Compared with other parties PDS membership profile remains very old. The PDS was and is a party of pensioners. Only 7% were under 34 in 1995.10 Moreover, the average age of the PDS has not declined over the last 5 years, despite the fact that in the AG Junge GenossInnen it possesses the biggest youth organisation in East Germany, claiming 8,000 members (more than all other East German political youth groups combined).

The PDS is still almost exclusively an East German phenomenon. It has less than 2,000 members in West Germany. It is not represented in any regional parliament there and there is no chance that it will be in the near future.

Last, but not least, the PDS has not attracted those who have suffered most from capitalist unification. The unemployed are not over-represented either amongst the membership or PDS voters. It is far more a party of skilled workers, qualified employees and wage labourers with an academic background. It also carries support from the newly emerging petit-bourgeoisie and “middle-class” in the East.

So much for the PDS membership. But what of its role in the workers’ movement? Unlike the SPD, the PDS does not control any trade unions and has relatively few links to them or the Betriebsräte 11. Its history and tradition, however, mean that it is seen as a part of the workers’ movement; its members certainly see it as such. Furthermore, it is a dominant force in other proletarian mass organisations (particularly the tenants’ organisations in the East) and has played a significant role in (mis)leading major strikes in the East, particularly in the Kali mine in Bischofferrode in 1994.

The real strength of the PDS lies in mass work via its 12,000 branches on a day-to-day basis:

“Around the party branches a series of communal initiatives grow; help to get rent and housing benefits, common campaigns against the rising cost of living, defence of Kindergartens, organisation of May Day celebrations.”12

All this means that the organic link of the PDS with the working class, is not (primarily) established through the trade unions or at a factory level, but through mass proletarian membership of the party, through its role in community campaigns and other mass organisations of the class.

It is these features which make the PDS qualitatively different from openly bourgeois and petit-bourgeois parties like the Greens.

This is also expressed in voting patterns. Amongst the workers (blue and white collar), the PDS has increased its share of the vote since 1990. Around 4.7% of all blue collar workers and 5.8% of all white collar workers voted for the PDS in the federal elections of 1994 (45.3% and 36.5% respectively voted for the SPD). If we look specifically at trade union members, the PDS performs even better with 6.3% of all trade unionists voting for it at the federal elections.13

PDS reformism

Over the last three years, the PDS has become a factor in parliamentary politics. It has not only regained seats in the Bundestag, but commands significant fractions in the East German Länder. It plays a role in supporting the SPD/Green coalition in Sachsen-Anhalt.

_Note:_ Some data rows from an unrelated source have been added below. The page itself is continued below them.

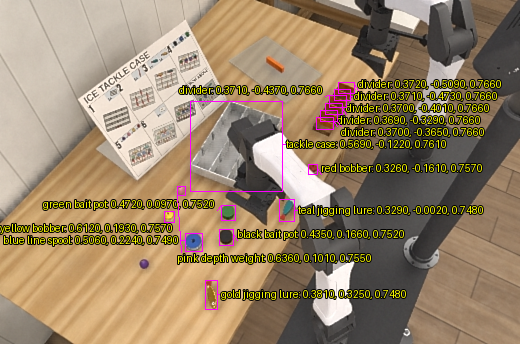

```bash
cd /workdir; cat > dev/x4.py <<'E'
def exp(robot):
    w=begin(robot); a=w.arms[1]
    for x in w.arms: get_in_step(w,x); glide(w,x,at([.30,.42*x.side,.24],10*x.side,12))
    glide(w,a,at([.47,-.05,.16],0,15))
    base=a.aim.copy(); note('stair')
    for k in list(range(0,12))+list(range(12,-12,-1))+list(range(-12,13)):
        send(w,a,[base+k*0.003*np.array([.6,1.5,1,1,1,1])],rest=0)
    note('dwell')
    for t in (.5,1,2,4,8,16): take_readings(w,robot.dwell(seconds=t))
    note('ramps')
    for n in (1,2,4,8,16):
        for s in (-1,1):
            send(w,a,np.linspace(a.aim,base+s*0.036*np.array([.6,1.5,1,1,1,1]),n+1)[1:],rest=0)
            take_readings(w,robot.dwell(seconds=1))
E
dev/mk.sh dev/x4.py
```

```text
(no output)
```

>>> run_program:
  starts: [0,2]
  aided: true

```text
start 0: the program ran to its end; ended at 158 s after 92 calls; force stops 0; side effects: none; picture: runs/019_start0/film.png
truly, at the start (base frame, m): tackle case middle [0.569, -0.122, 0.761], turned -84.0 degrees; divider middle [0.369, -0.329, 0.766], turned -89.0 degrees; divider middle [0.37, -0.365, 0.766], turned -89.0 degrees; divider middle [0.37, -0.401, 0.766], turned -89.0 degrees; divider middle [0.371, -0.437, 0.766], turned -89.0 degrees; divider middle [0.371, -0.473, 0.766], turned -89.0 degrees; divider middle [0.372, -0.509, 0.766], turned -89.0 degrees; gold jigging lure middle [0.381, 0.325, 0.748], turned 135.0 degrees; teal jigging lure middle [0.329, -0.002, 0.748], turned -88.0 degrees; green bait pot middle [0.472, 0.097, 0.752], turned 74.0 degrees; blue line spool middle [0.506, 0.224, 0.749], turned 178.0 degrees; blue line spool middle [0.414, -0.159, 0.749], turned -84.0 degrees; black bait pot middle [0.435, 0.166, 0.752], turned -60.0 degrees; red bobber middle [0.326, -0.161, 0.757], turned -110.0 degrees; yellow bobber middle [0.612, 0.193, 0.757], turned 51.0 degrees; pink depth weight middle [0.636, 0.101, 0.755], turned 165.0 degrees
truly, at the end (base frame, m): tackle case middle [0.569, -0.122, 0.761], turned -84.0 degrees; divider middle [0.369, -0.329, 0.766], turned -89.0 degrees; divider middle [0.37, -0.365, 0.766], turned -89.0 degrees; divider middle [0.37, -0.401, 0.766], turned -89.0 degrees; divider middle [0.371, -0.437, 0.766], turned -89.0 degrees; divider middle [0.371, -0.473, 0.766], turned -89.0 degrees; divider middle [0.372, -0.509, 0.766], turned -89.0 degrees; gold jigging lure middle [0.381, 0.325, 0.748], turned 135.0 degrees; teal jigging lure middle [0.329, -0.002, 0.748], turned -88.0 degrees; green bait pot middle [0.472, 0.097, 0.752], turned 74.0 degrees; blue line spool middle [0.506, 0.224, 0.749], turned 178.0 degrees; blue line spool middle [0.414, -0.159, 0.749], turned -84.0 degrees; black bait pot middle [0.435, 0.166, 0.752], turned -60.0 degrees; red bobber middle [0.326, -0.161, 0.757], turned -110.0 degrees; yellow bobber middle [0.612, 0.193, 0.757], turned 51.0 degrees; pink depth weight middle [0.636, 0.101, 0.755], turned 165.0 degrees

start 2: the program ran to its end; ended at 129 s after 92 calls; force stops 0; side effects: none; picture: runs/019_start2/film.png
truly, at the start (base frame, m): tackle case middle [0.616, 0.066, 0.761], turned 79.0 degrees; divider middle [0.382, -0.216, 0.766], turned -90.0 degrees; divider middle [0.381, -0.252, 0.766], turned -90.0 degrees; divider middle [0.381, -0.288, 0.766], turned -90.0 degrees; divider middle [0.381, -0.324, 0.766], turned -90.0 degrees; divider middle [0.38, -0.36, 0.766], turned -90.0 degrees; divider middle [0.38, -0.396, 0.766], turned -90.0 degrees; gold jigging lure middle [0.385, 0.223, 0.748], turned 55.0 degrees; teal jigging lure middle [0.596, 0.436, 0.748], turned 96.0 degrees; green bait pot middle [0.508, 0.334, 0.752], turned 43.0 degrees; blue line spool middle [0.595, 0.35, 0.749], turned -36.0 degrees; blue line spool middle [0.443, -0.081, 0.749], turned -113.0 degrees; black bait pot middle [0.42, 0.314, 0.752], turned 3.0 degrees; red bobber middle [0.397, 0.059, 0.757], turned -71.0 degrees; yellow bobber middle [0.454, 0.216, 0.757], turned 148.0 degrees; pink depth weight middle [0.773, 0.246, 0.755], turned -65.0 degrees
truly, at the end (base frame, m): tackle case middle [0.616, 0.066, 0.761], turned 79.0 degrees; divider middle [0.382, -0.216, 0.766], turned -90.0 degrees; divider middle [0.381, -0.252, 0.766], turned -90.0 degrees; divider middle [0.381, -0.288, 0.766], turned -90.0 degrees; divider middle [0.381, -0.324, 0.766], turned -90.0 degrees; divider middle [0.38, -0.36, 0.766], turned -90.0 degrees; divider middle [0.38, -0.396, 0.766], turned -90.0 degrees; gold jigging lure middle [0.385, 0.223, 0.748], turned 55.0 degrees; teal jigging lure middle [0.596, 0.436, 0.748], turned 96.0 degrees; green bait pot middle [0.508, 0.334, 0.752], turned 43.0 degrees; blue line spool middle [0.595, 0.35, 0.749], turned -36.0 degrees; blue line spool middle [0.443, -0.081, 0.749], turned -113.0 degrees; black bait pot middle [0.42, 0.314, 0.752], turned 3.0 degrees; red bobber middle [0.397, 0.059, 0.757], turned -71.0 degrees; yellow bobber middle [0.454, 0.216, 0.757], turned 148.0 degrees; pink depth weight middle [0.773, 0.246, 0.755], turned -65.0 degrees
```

All those who want to prettify the record of the PDS over the last period should look at its role in office. This has to be measured not only against what revolutionaries would do in these local, regional or national parliamentary bodies, but more immediately against the promises which the PDS makes.

For example, the PDS claims to oppose all immigration controls, advocates open borders and is against all deportations. However, in the Berlin state commission on refugees, a PDS member voted for the deportation of Turkish and Vietnamese immigrants! Even now, no member of the PDS leadership (including all the so-called leftists in the Bundestag, in the party leadership, in the Communist Platform) has publicly criticised this or called for the replacement of the PDS member on the commission with one who will stand by the party’s pledges.

Likewise, the PDS calls for the abolition of the secret police and such special repressive agencies as the Verfassungsschutz14 and the Bundesgrenz-schutz15. According to the German constitution, every Land (i.e. region) has its own office for Verfassung-sschutz. So what did the PDS do in Sachen-Anhalt, when an increase was proposed in the budget for the Verfassungsschutz? It voted for it, hoping that it would not keep the PDS under surveillance!

This parliamentarist approach16 is also reflected in the composition of delegates to the party conferences. Out of 386 delegates to the last party conference (in January 1995), 126 were members of parliamentary assemblies on a national or regional (Länder level) or of communal self-governing bodies. Another 36 were full-timers of the PDS or of the parliamentary faction; 261 delegates were party functionaries and 22 were non-members. In short, only 100 (a little more than a quarter of all the delegates) were rank and file members. Accordingly, party policy reflects the material interests of the PDS bureaucracy, which is based among the intelligentsia of the former DDR.

New conflicts
In 1995 new conflicts surfaced around the party conference in January, and then around the formation of a group called “Marxist Forum” in the spring. Unlike the instability and crisis between 1990 and 1992, this was a result of the electoral gains of the last three years and the determination of the PDS to establish a red-green coalition for the 1998 federal elections. Thus the leadership vigorously attacked the Communist Platform (KPF), labelling it as Stalinist and claiming that it wanted to restore the SED and the GDR.

The attack was out of all proportion to any threat that the KPF posed to the Gysi leadership. The reason for the onslaught was to demonstrate to the Greens and the SPD that no “communist danger” whatsoever existed inside the PDS—both these parties had taken the existence of the KPF and the AG Junge GenossInnen as a rationale for not entering into coalition talks on a regional and local level.

As on previous occasions, the KPF’s response to the attacks was to . . . capitulate, to avoid doing anything which could act as a pretext for the leadership to kick it out.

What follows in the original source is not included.